A short narrative — the beginnings of a case for Leslie

[5]      I  begin  with  the  events  highlighted  by  Leslie,  before  broadening  the discussion to consider the wider and more troubling narrative emphasised by Anne.

Events preceding bankruptcy

[6]      The parties met in 1988, and lived together for a number of years before their marriage  in  1996.  A  few  years  after  their  separation,  relationship  property proceedings commenced in 2011 to settle the distribution of their assets.

[7]      In the course of those proceedings, Anne was ordered by this Court to pay Leslie $12,263.50 in costs and disbursements.  Leslie took action to pursue that debt. It remained unpaid.   So on the basis of its non-payment, Leslie served her with a Bankruptcy Notice  on  10  February 2016.   Anne  did  not  comply,  and  therefore committed an act of bankruptcy on 25 February.  Anne was equally unresponsive to the Summons to Debtor served on her on 28 April.

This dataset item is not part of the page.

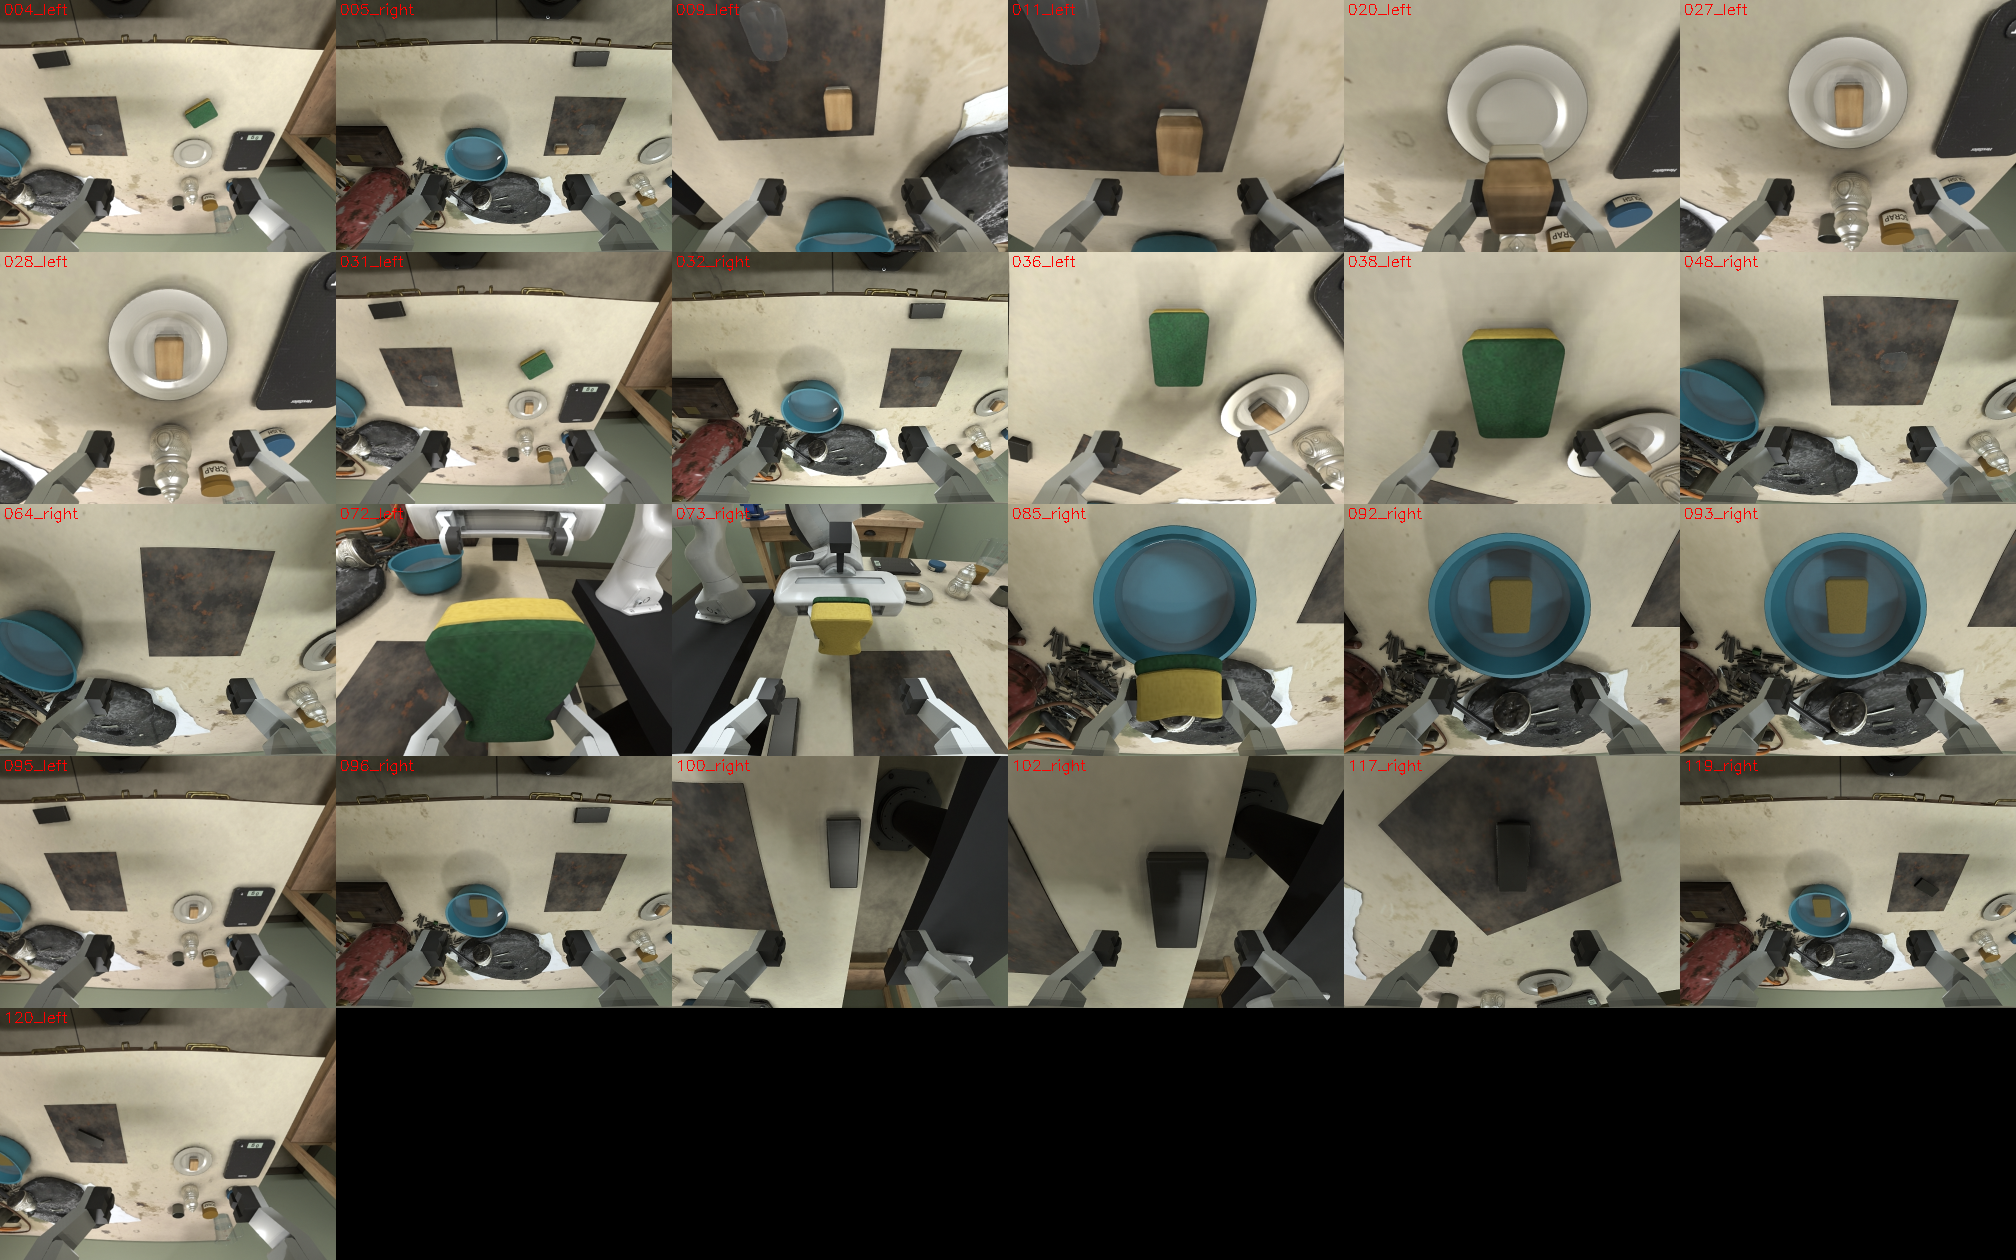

[8]      On 18 March, Leslie had provided Anne with a comprehensive relationship property settlement proposal, which outlined two options for settlement and a third for mediation.  A response was required within 14 days, at which it was made clear that Leslie would have “no choice” but to proceed with the bankruptcy application. Anne did not reply.

[9]      On 16 May, Leslie’s application for an order adjudicating Anne bankrupt was first called before the Court.  It was granted by Venning J on 2 June, when she failed to appear.

Events following bankruptcy

[10]     Anne’s bankruptcy had legal implications for two trusts for which she was both  a  trustee  and  an  appointor,  along  with  Leslie.  These  trusts  are  called  the LA & HO Family Trust and the LA & HO Investment Trust.

[11]     Both Trust Deeds provided that in the event of a trustee being adjudicated bankrupt, his or her status as trustee (and so also appointor) would be terminated. Anne’s bankruptcy triggered these clauses.   This left Leslie as co-trustee for both trusts, along with an advisory trustee who for many years had refused to take any active steps as trustee.  Leslie also became the sole appointor.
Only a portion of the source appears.